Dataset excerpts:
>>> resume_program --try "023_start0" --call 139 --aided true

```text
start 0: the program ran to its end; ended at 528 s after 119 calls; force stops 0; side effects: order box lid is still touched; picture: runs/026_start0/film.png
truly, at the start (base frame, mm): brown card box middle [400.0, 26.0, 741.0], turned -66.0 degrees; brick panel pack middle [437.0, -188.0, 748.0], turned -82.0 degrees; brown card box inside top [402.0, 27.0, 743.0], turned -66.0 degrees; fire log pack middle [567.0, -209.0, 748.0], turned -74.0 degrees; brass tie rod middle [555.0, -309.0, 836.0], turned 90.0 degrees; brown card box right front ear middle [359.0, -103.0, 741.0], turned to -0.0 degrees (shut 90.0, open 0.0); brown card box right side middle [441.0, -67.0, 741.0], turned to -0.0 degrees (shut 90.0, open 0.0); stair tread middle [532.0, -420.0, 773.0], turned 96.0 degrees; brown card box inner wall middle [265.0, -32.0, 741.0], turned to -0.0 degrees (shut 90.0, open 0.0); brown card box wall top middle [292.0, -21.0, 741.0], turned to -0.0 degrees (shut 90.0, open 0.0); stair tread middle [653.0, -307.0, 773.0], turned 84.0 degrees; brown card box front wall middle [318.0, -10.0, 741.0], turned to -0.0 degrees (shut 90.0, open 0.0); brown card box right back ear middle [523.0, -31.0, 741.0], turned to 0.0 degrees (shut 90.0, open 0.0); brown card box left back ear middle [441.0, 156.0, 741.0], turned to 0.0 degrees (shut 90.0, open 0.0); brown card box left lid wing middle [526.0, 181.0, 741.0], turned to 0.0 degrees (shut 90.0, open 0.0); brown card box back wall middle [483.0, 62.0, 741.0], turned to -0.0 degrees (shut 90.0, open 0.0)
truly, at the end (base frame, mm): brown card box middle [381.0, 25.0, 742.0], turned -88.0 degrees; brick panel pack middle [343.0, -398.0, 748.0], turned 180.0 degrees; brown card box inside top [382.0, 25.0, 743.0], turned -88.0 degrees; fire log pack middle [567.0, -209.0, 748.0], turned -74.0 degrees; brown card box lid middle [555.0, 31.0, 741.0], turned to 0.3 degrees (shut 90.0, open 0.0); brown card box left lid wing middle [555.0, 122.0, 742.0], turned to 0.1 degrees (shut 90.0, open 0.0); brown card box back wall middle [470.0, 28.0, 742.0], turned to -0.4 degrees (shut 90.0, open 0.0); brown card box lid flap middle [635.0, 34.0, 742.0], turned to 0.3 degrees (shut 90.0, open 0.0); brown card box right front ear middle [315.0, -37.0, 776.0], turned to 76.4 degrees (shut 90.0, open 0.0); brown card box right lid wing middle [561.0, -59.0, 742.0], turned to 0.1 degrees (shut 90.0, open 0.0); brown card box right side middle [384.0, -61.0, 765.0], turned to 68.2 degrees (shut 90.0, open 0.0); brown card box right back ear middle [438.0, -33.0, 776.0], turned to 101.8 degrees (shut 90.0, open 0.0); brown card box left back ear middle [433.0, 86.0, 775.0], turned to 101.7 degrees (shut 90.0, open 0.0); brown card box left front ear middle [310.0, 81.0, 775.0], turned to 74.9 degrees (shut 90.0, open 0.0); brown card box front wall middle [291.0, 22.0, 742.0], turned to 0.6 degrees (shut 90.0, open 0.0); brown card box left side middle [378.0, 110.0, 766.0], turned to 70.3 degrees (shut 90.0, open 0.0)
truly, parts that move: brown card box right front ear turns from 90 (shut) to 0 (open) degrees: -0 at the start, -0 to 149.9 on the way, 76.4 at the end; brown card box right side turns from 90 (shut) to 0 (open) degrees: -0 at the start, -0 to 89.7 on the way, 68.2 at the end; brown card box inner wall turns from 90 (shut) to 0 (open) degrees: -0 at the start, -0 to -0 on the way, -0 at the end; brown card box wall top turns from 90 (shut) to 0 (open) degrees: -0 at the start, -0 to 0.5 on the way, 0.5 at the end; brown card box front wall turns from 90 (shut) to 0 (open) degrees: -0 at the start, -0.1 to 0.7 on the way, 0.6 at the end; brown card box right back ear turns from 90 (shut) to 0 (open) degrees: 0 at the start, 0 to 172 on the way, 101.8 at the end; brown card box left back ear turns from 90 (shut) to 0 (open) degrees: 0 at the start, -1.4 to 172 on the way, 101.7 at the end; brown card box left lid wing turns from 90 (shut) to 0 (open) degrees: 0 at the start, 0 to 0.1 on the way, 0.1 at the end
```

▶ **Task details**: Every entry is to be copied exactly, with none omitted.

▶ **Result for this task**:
>>> resume_program --try "023_start0" --call 139 --aided true

```text
start 0: the program ran to its end; ended at 528 s after 119 calls; force stops 0; side effects: order box lid is still touched; picture: runs/026_start0/film.png
truly, at the start (base frame, mm): brown card box middle [400.0, 26.0, 741.0], turned -66.0 degrees; brick panel pack middle [437.0, -188.0, 748.0], turned -82.0 degrees; brown card box inside top [402.0, 27.0, 743.0], turned -66.0 degrees; fire log pack middle [567.0, -209.0, 748.0], turned -74.0 degrees; brass tie rod middle [555.0, -309.0, 836.0], turned 90.0 degrees; brown card box right front ear middle [359.0, -103.0, 741.0], turned to -0.0 degrees (shut 90.0, open 0.0); brown card box right side middle [441.0, -67.0, 741.0], turned to -0.0 degrees (shut 90.0, open 0.0); stair tread middle [532.0, -420.0, 773.0], turned 96.0 degrees; brown card box inner wall middle [265.0, -32.0, 741.0], turned to -0.0 degrees (shut 90.0, open 0.0); brown card box wall top middle [292.0, -21.0, 741.0], turned to -0.0 degrees (shut 90.0, open 0.0); stair tread middle [653.0, -307.0, 773.0], turned 84.0 degrees; brown card box front wall middle [318.0, -10.0, 741.0], turned to -0.0 degrees (shut 90.0, open 0.0); brown card box right back ear middle [523.0, -31.0, 741.0], turned to 0.0 degrees (shut 90.0, open 0.0); brown card box left back ear middle [441.0, 156.0, 741.0], turned to 0.0 degrees (shut 90.0, open 0.0); brown card box left lid wing middle [526.0, 181.0, 741.0], turned to 0.0 degrees (shut 90.0, open 0.0); brown card box back wall middle [483.0, 62.0, 741.0], turned to -0.0 degrees (shut 90.0, open 0.0)
truly, at the end (base frame, mm): brown card box middle [381.0, 25.0, 742.0], turned -88.0 degrees; brick panel pack middle [343.0, -398.0, 748.0], turned 180.0 degrees; brown card box inside top [382.0, 25.0, 743.0], turned -88.0 degrees; fire log pack middle [567.0, -209.0, 748.0], turned -74.0 degrees; brown card box lid middle [555.0, 31.0, 741.0], turned to 0.3 degrees (shut 90.0, open 0.0); brown card box left lid wing middle [555.0, 122.0, 742.0], turned to 0.1 degrees (shut 90.0, open 0.0); brown card box back wall middle [470.0, 28.0, 742.0], turned to -0.4 degrees (shut 90.0, open 0.0); brown card box lid flap middle [635.0, 34.0, 742.0], turned to 0.3 degrees (shut 90.0, open 0.0); brown card box right front ear middle [315.0, -37.0, 776.0], turned to 76.4 degrees (shut 90.0, open 0.0); brown card box right lid wing middle [561.0, -59.0, 742.0], turned to 0.1 degrees (shut 90.0, open 0.0); brown card box right side middle [384.0, -61.0, 765.0], turned to 68.2 degrees (shut 90.0, open 0.0); brown card box right back ear middle [438.0, -33.0, 776.0], turned to 101.8 degrees (shut 90.0, open 0.0); brown card box left back ear middle [433.0, 86.0, 775.0], turned to 101.7 degrees (shut 90.0, open 0.0); brown card box left front ear middle [310.0, 81.0, 775.0], turned to 74.9 degrees (shut 90.0, open 0.0); brown card box front wall middle [291.0, 22.0, 742.0], turned to 0.6 degrees (shut 90.0, open 0.0); brown card box left side middle [378.0, 110.0, 766.0], turned to 70.3 degrees (shut 90.0, open 0.0)
truly, parts that move: brown card box right front ear turns from 90 (shut) to 0 (open) degrees: -0 at the start, -0 to 149.9 on the way, 76.4 at the end; brown card box right side turns from 90 (shut) to 0 (open) degrees: -0 at the start, -0 to 89.7 on the way, 68.2 at the end; brown card box inner wall turns from 90 (shut) to 0 (open) degrees: -0 at the start, -0 to -0 on the way, -0 at the end; brown card box wall top turns from 90 (shut) to 0 (open) degrees: -0 at the start, -0 to 0.5 on the way, 0.5 at the end; brown card box front wall turns from 90 (shut) to 0 (open) degrees: -0 at the start, -0.1 to 0.7 on the way, 0.6 at the end; brown card box right back ear turns from 90 (shut) to 0 (open) degrees: 0 at the start, 0 to 172 on the way, 101.8 at the end; brown card box left back ear turns from 90 (shut) to 0 (open) degrees: 0 at the start, -1.4 to 172 on the way, 101.7 at the end; brown card box left lid wing turns from 90 (shut) to 0 (open) degrees: 0 at the start, 0 to 0.1 on the way, 0.1 at the end
```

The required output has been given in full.